Romanesque (10th-13th C.)

From the 8th century, most of Spain was under Moorish rule. The Muslims took the biblical injunction against graven images so seriously that they produced no art in a traditional Western sense -- though the remarkably intricate geometric designs and swooping, exaggerated letters of Kufic inscriptions played out in woodcarving, painted tiles, and plasterwork on Moorish palaces are decorations of the highest aesthetic order.

Starting with the late-10th-century Reconquest, Christian Spaniards began producing art in the northern and eastern provinces. Painting and mosaics in Catalonia show the Byzantine influence of northern Italy, while sculptures along the northerly pilgrimage route to Compostela are related to French models, though they are often more symbolic (and primitive looking) than realistic.

Significant examples include:

  • Códex del Beatus.
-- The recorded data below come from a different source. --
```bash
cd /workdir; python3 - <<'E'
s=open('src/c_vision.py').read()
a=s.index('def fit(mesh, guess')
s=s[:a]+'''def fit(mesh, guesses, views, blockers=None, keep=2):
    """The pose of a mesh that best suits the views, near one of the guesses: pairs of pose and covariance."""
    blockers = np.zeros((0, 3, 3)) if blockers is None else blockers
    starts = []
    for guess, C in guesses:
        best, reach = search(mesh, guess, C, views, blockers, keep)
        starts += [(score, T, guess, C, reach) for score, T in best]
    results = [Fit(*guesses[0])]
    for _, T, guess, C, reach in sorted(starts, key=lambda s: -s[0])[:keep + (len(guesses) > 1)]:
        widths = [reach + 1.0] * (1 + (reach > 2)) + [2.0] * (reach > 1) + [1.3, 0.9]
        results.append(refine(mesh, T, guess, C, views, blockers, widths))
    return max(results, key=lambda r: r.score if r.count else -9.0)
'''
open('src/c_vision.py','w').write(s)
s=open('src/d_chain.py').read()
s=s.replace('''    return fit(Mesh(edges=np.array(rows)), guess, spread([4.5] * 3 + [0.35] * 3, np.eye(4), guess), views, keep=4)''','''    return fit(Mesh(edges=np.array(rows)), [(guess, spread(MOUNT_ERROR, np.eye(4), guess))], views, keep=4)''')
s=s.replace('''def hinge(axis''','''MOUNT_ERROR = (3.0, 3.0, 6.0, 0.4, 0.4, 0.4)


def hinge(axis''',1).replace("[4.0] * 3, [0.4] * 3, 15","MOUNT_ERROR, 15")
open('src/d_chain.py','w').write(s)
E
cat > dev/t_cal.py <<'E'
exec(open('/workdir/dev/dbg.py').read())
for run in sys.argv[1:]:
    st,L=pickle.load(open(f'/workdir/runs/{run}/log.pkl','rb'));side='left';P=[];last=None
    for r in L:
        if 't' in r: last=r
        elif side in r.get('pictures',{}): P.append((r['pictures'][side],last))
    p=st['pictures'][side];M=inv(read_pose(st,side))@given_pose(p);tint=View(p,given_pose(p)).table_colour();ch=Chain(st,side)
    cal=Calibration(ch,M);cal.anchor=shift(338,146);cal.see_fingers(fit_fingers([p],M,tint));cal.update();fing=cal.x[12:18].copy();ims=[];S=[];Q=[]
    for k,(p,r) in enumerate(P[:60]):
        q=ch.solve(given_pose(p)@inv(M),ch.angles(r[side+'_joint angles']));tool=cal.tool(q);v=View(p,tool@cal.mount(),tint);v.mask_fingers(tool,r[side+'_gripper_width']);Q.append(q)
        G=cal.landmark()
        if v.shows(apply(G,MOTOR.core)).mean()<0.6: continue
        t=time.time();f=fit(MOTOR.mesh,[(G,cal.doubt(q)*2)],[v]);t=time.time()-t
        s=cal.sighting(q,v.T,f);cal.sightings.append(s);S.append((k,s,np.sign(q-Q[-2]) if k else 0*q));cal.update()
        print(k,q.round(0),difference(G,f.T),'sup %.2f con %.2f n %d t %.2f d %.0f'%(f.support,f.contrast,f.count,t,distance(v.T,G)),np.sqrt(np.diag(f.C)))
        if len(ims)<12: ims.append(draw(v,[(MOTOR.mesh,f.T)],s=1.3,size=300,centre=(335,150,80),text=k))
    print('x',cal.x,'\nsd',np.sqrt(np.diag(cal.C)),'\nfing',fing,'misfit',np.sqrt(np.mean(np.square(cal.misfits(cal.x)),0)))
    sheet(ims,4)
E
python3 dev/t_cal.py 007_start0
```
A Mozarab (a Christian living under Moorish rule), the monk Beatus de Liébana illuminated this 10th-century "Commentary on the Apocalypse" manuscript in an influential hybrid style, which includes many Arabic devices. Its pages are now dispersed internationally; the best remaining chunk is in Girona's Catedral.

  • Barcelona's Museu Nacional d'Art de Catalunya. Most of Catalonia's great Romanesque paintings were detached from their village churches in the early 20th century and are now housed in this museum.

  • Santiago de Compostela's Cathedral. The Pórtico de la Gloria is a 12th-century masterpiece of Romanesque sculpture.

    Gothic (13th-16th C.)

    The influences of Catalonia and France continued to dominate in the Gothic era -- though, in painting especially, a dollop of Italian style and a dash of Flemish attention to detail were added. In this period, colors became more varied and vivid, compositions more complex, lines more fluid with movement, and features more expressive.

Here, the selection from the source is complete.